Navigating Tax Challenges for 2026 and Beyond: Upcoming Compliance Hurdles for Accounting Firms

Navigating Tax Challenges for 2026 and Beyond: Upcoming Compliance Hurdles for Accounting Firms

Thomson Reuters Tax & Accounting — Blog
Thomson Reuters Tax & Accounting — BlogApr 3, 2026

Companies Mentioned

Why It Matters

The changes raise compliance risk and operational costs for accounting firms, while the massive tariff refund opportunity demands swift, accurate claims. Leveraging advanced tax software and AI research tools can protect revenue and maintain client trust.

Key Takeaways

  • OBBBA adds tip reporting and new deduction limits.
  • Over 20 states create varied tip and overtime tax rules.
  • Personal car loan interest deductible up to $10,000 until 2028.
  • Tariff refunds could total $175 billion, process still pending.
  • UltraTax CS and CoCounsel Tax automate compliance and research.

Pulse Analysis

The One Big Beautiful Bill Act, signed into law last year, introduces the most significant federal tax overhaul since the 2017 Tax Cuts and Jobs Act. Starting in the 2026 filing year, employers must separate qualified tips and overtime on Form W‑2, forcing payroll and HR systems to be upgraded. At the same time, the Act caps overtime deductions at $12,500 for single filers and $25,000 for joint returns, adds a $6,000 senior deduction, and reinstates a $10,000 vehicle‑loan‑interest deduction for brand‑new, sub‑14,000‑pound cars assembled in the United States. Because more than twenty states have already enacted their own tip and overtime rules—some mirroring the federal provisions, others imposing add‑backs—accounting firms will need to manage a fragmented compliance landscape across dozens of jurisdictions.

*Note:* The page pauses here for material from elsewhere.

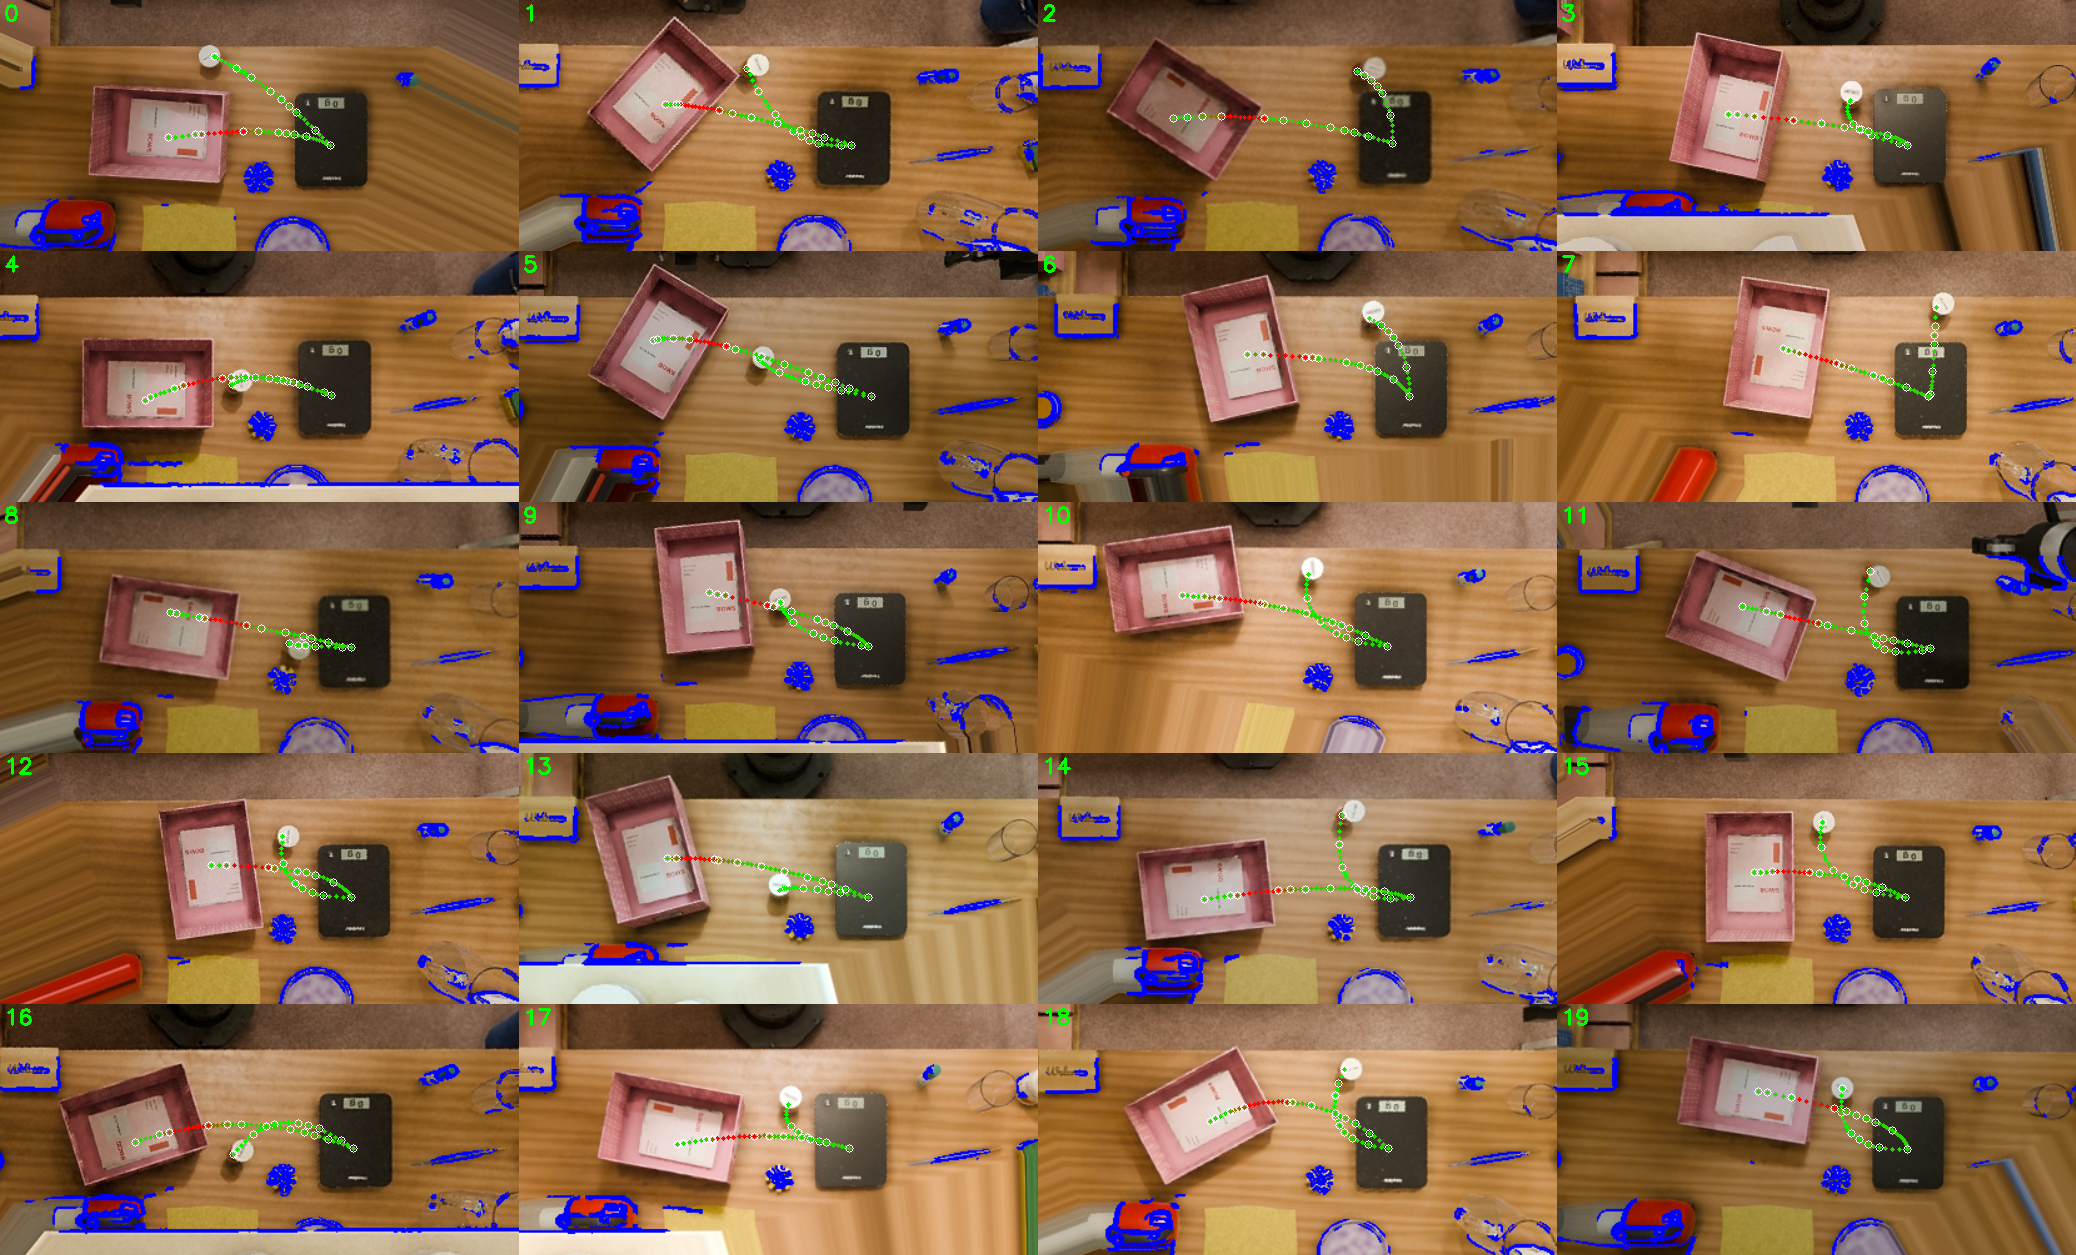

The Supreme Court’s recent decision to strike down the Trump‑era tariffs has unlocked an estimated $175 billion in potential refunds for importers. While the refunds do not affect individual 1040 returns, businesses that rely on cross‑border supply chains must track eligible entries, calculate accrued interest, and submit claims before CBP finalizes its refund mechanism. The lack of a formalized process creates a race‑against‑time scenario, where firms that can quickly assemble documentation and navigate the procedural maze will secure valuable cash back for their clients, while others risk losing the entitlement altogether.

To stay ahead of these regulatory waves, firms are turning to integrated tax technology. Thomson Reuters’ UltraTax CS now supports the new Schedule 1‑A add‑on, auto‑populates data across federal, state and local returns, and runs real‑time diagnostics that flag missing values and audit triggers before submission. Complementing the platform, CoCounsel Tax leverages a curated large‑language model trained on IRS code and Checkpoint research, delivering citation‑backed answers in minutes instead of hours. Together, these tools reduce manual effort, improve accuracy, and free tax professionals to focus on higher‑value advisory work, turning compliance pressure into a competitive advantage.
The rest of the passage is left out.